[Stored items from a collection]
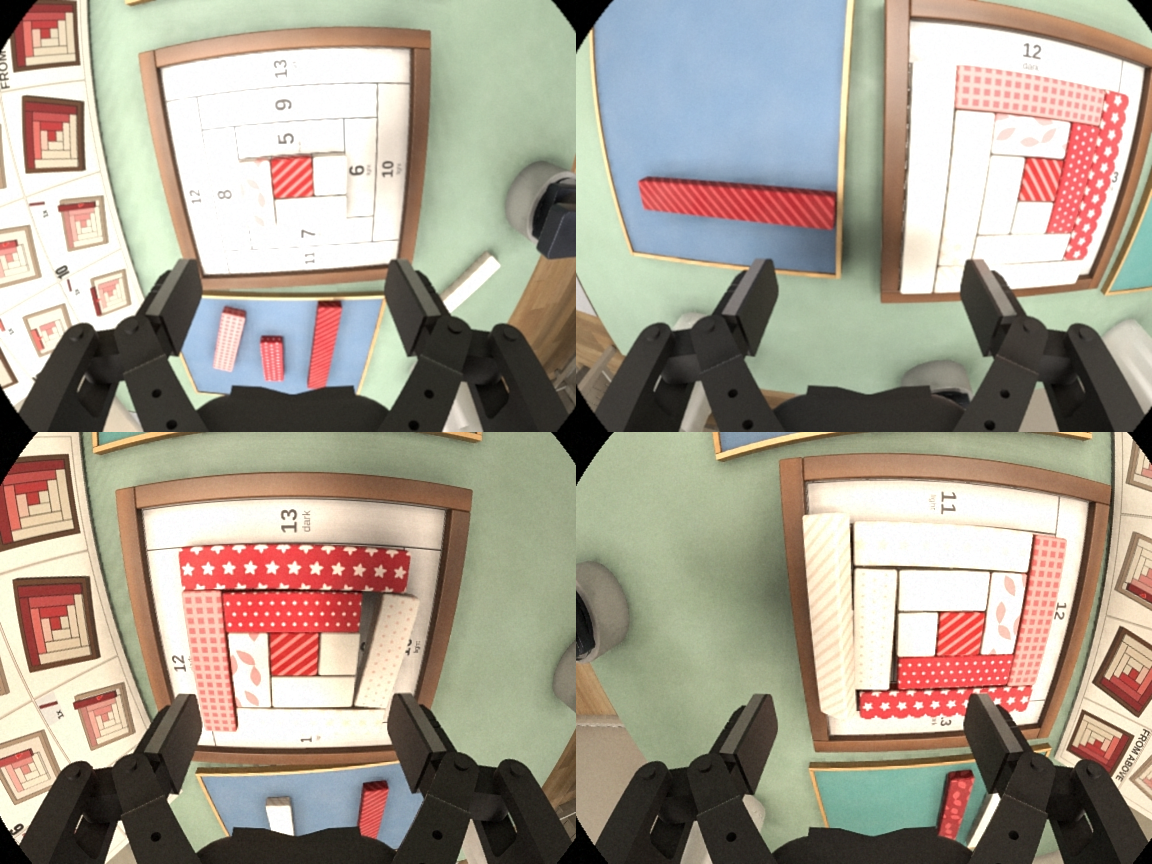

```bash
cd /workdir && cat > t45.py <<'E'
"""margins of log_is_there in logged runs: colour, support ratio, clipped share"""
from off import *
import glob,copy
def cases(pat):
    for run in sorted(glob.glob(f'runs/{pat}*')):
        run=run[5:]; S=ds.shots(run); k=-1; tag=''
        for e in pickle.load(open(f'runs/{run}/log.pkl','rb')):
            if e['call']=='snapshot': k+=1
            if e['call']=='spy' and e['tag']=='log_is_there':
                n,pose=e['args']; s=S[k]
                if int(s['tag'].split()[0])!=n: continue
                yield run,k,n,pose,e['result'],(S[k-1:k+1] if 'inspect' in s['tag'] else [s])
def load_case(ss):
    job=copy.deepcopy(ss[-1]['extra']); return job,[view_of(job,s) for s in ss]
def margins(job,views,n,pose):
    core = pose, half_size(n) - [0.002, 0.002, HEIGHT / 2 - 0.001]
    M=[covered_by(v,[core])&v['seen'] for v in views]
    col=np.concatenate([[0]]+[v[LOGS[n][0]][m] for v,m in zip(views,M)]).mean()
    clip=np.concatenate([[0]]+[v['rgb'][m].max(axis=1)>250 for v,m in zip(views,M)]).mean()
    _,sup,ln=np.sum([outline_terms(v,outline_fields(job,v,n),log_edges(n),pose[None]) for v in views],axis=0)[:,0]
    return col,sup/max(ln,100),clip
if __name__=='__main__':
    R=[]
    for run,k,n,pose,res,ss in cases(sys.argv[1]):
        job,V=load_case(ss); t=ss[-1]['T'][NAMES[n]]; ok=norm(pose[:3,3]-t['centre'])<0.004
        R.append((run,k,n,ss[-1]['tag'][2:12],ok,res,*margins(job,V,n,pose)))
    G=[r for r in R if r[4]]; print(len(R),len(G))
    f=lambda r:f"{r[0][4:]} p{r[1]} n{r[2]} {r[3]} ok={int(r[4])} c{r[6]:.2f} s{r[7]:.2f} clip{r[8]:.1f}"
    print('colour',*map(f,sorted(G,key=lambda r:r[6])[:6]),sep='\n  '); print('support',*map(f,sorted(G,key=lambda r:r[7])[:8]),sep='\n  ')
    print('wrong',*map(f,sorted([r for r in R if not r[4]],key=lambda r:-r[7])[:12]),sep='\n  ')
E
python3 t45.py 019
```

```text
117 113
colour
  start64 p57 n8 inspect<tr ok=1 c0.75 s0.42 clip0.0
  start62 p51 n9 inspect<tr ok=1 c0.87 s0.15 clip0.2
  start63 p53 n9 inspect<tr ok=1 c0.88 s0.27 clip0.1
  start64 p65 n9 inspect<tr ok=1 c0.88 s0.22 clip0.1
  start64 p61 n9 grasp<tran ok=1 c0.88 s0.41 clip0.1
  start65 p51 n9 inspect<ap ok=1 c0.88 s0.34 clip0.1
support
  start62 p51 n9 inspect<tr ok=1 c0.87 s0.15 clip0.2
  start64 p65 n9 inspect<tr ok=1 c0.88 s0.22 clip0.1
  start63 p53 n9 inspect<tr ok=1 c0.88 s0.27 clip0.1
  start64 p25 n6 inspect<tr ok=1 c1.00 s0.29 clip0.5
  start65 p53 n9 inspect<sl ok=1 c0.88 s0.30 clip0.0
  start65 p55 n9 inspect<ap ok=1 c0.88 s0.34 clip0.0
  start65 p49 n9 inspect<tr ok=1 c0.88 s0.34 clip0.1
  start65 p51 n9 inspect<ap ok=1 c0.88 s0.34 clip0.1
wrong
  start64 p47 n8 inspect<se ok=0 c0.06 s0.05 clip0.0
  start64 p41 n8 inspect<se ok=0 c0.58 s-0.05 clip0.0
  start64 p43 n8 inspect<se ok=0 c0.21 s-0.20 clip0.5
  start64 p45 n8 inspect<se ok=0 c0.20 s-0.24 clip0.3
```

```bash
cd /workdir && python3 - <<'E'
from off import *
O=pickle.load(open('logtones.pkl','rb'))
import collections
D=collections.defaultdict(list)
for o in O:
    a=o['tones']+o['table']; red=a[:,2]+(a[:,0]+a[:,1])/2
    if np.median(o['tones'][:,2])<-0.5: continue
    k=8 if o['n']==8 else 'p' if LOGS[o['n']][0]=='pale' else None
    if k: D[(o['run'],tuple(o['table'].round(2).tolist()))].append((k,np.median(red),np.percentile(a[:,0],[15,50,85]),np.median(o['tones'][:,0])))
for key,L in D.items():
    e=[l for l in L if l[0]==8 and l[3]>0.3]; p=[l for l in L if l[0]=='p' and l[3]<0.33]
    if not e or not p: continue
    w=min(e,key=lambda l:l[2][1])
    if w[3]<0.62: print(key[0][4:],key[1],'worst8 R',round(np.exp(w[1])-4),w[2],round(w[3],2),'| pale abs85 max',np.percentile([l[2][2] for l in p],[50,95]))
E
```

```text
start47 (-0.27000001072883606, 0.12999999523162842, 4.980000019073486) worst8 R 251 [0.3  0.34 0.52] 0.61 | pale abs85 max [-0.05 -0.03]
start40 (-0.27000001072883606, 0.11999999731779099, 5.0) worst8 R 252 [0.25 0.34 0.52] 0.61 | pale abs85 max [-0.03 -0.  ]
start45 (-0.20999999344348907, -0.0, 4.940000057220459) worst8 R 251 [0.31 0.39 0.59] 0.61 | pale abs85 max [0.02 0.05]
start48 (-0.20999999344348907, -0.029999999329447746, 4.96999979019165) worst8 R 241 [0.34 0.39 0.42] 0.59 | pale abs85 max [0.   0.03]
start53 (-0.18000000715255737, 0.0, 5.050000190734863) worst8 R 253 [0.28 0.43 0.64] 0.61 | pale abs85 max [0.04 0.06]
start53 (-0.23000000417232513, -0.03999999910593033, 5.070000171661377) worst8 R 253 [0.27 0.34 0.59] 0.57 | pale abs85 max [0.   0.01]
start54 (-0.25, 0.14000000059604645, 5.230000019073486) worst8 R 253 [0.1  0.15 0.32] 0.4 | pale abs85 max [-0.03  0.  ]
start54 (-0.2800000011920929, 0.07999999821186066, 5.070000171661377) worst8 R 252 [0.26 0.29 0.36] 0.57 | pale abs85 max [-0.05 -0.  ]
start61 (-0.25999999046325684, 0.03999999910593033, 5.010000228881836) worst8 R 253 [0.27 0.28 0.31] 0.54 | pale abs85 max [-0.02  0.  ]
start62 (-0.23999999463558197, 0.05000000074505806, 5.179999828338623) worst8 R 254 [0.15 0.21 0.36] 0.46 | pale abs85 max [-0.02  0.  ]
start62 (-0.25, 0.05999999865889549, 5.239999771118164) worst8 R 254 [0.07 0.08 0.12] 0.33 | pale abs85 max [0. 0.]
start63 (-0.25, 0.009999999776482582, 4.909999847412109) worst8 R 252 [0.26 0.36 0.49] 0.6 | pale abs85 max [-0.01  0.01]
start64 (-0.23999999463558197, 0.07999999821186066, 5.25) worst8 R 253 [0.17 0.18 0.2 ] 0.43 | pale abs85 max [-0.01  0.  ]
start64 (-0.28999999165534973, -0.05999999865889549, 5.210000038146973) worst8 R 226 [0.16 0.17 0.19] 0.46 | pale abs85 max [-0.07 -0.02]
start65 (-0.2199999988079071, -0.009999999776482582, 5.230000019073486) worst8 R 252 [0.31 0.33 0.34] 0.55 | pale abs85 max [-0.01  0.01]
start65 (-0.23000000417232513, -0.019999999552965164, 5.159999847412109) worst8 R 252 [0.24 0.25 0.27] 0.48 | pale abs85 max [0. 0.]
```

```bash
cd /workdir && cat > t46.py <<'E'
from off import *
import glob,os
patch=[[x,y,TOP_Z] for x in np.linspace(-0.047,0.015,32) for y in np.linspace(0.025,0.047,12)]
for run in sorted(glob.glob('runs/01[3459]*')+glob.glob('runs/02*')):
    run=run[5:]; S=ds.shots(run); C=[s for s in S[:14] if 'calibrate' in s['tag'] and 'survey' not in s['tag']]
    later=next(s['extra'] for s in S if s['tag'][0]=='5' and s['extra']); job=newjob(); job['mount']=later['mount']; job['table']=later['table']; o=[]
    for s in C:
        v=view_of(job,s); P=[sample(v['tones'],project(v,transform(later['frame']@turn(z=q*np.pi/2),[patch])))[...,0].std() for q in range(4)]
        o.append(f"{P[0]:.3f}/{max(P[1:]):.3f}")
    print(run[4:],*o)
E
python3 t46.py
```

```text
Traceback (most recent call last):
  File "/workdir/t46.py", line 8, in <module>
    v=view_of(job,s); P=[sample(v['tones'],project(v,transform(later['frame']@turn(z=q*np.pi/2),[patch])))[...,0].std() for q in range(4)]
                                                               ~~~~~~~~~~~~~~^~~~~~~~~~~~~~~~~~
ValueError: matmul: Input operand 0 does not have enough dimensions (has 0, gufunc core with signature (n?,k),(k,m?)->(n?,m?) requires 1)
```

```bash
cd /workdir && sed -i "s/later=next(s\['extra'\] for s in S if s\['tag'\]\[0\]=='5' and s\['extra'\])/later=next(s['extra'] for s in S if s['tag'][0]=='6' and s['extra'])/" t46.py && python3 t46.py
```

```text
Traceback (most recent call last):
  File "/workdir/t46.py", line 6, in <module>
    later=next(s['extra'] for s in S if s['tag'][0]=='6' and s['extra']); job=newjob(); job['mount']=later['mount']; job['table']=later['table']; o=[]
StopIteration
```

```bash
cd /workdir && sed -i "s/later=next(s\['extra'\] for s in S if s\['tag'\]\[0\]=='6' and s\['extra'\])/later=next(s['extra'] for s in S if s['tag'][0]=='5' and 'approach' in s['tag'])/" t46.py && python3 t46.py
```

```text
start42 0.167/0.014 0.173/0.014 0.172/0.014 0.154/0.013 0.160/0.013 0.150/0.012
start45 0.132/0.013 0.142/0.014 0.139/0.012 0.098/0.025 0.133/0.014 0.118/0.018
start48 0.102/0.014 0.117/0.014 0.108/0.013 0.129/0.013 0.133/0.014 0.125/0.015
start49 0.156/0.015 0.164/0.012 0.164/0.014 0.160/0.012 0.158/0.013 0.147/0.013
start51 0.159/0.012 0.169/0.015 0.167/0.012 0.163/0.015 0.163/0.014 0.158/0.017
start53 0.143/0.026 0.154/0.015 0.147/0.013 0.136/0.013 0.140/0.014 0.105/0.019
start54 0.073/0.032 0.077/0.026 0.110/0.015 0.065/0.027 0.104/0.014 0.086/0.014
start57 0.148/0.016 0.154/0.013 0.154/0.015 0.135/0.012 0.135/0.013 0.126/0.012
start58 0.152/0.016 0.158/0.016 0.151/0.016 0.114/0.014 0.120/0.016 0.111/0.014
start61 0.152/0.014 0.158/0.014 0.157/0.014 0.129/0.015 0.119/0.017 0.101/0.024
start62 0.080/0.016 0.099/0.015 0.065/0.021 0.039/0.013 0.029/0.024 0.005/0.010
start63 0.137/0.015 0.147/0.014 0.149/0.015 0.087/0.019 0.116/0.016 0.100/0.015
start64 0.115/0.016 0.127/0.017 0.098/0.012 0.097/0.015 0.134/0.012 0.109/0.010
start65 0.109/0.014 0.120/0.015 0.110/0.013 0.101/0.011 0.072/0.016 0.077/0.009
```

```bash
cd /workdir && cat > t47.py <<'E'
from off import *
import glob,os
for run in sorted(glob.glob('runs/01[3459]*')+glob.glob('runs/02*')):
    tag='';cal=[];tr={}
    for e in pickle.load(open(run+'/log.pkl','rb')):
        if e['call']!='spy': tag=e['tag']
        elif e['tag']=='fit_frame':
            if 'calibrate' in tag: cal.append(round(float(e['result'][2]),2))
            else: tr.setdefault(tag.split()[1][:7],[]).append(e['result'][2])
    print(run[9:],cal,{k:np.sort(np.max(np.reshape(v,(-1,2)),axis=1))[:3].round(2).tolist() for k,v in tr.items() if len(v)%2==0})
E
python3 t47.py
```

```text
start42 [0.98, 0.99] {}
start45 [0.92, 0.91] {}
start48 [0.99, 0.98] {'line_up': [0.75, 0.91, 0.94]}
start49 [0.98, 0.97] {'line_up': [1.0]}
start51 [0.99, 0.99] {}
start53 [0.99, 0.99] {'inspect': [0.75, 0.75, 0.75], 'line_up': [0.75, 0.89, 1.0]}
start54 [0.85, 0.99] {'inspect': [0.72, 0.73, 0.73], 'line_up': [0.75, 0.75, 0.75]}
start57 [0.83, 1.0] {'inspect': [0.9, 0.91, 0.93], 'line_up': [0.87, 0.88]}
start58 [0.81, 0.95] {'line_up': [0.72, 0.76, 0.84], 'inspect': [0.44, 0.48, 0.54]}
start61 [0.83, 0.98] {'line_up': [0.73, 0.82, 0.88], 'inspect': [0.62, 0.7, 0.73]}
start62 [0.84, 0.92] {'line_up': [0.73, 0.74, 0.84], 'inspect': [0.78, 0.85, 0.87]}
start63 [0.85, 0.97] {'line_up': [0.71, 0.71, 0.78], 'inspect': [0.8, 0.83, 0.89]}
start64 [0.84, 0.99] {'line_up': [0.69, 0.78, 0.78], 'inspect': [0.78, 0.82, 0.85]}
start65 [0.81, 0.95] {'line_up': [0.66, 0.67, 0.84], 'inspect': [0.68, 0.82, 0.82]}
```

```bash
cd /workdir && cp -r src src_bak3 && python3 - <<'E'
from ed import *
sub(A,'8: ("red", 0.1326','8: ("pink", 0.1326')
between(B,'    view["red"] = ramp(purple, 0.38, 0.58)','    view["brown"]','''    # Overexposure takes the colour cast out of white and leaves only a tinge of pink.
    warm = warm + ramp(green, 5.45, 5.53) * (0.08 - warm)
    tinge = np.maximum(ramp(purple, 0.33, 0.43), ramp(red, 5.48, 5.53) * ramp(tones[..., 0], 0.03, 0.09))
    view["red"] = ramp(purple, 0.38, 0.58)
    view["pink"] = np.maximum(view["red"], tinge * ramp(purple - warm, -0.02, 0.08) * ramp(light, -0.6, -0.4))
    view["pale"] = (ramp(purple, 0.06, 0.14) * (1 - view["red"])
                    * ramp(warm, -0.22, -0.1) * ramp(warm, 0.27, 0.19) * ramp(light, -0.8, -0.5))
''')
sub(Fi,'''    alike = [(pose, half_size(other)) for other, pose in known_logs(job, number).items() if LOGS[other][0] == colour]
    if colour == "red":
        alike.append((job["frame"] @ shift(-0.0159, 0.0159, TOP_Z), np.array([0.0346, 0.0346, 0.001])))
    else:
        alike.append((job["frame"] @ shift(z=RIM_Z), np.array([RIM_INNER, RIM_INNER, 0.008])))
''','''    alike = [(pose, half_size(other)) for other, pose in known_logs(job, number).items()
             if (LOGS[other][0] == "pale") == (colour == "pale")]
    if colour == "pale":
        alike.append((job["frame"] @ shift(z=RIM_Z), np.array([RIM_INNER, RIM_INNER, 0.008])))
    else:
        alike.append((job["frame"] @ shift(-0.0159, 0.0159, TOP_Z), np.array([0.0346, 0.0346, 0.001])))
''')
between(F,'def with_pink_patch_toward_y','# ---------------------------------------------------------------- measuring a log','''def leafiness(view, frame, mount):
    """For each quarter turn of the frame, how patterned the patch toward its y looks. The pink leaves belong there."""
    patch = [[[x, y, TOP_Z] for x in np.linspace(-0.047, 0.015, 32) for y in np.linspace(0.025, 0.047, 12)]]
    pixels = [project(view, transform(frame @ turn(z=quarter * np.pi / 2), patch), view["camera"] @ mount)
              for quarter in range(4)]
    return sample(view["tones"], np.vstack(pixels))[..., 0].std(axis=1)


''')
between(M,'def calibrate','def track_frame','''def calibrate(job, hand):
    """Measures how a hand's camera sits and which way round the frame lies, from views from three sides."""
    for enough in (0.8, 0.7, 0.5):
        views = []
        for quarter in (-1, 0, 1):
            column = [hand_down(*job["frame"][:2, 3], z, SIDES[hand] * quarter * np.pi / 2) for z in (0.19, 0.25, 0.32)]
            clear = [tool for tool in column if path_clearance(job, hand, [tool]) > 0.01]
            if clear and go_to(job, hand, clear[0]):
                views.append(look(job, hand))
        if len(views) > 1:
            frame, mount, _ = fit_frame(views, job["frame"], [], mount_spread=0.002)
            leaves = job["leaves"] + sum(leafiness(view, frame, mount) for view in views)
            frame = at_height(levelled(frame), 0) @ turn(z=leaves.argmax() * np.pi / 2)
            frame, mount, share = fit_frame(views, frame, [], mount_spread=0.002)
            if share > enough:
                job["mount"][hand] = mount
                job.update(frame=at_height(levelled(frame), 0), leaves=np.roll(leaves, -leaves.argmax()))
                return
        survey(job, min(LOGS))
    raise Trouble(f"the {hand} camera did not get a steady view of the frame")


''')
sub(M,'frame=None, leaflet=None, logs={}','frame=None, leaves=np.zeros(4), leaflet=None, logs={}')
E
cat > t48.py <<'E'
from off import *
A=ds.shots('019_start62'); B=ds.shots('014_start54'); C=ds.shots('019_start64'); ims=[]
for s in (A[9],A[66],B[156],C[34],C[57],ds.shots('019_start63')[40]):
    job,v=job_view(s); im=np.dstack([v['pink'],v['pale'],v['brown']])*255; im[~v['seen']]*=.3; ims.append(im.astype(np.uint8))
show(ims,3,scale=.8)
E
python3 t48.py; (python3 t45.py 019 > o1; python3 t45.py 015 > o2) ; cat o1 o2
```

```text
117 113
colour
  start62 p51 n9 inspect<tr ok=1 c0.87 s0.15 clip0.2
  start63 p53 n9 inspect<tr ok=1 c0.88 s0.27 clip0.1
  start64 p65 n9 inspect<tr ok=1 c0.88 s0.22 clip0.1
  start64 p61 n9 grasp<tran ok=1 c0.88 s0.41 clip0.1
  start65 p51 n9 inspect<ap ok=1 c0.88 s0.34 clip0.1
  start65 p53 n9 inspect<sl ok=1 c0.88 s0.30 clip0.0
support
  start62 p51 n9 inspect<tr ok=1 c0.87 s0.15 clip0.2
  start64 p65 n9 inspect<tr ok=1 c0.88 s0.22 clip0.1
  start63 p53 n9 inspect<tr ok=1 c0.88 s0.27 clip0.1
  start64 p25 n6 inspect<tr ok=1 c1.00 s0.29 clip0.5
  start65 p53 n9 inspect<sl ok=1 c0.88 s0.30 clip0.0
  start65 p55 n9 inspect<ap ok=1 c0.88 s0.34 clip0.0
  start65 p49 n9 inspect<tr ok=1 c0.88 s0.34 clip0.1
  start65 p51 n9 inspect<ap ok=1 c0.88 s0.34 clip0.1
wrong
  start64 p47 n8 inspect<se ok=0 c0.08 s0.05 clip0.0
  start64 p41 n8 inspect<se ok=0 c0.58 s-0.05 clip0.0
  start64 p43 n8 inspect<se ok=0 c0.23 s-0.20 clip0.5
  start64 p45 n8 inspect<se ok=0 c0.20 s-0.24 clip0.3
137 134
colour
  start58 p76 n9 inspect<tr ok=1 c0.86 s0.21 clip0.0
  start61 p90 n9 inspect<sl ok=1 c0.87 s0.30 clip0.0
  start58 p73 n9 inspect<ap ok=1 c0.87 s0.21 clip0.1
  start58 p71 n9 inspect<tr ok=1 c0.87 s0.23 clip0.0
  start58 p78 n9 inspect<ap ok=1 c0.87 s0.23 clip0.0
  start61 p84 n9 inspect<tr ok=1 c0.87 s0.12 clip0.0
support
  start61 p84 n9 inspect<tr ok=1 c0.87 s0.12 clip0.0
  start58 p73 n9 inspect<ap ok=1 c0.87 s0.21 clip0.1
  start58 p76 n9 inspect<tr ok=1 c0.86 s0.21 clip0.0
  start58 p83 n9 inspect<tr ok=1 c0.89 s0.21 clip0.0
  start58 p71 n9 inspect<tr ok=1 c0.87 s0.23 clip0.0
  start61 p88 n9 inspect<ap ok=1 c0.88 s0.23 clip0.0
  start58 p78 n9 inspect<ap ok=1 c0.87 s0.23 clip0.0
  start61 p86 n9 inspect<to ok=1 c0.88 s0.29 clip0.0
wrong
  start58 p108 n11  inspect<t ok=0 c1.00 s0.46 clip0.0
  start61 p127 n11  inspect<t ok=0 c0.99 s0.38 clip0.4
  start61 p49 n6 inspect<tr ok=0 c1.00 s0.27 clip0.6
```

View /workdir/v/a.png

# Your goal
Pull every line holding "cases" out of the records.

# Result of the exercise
def cases(pat):
    for run,k,n,pose,res,ss in cases(sys.argv[1]):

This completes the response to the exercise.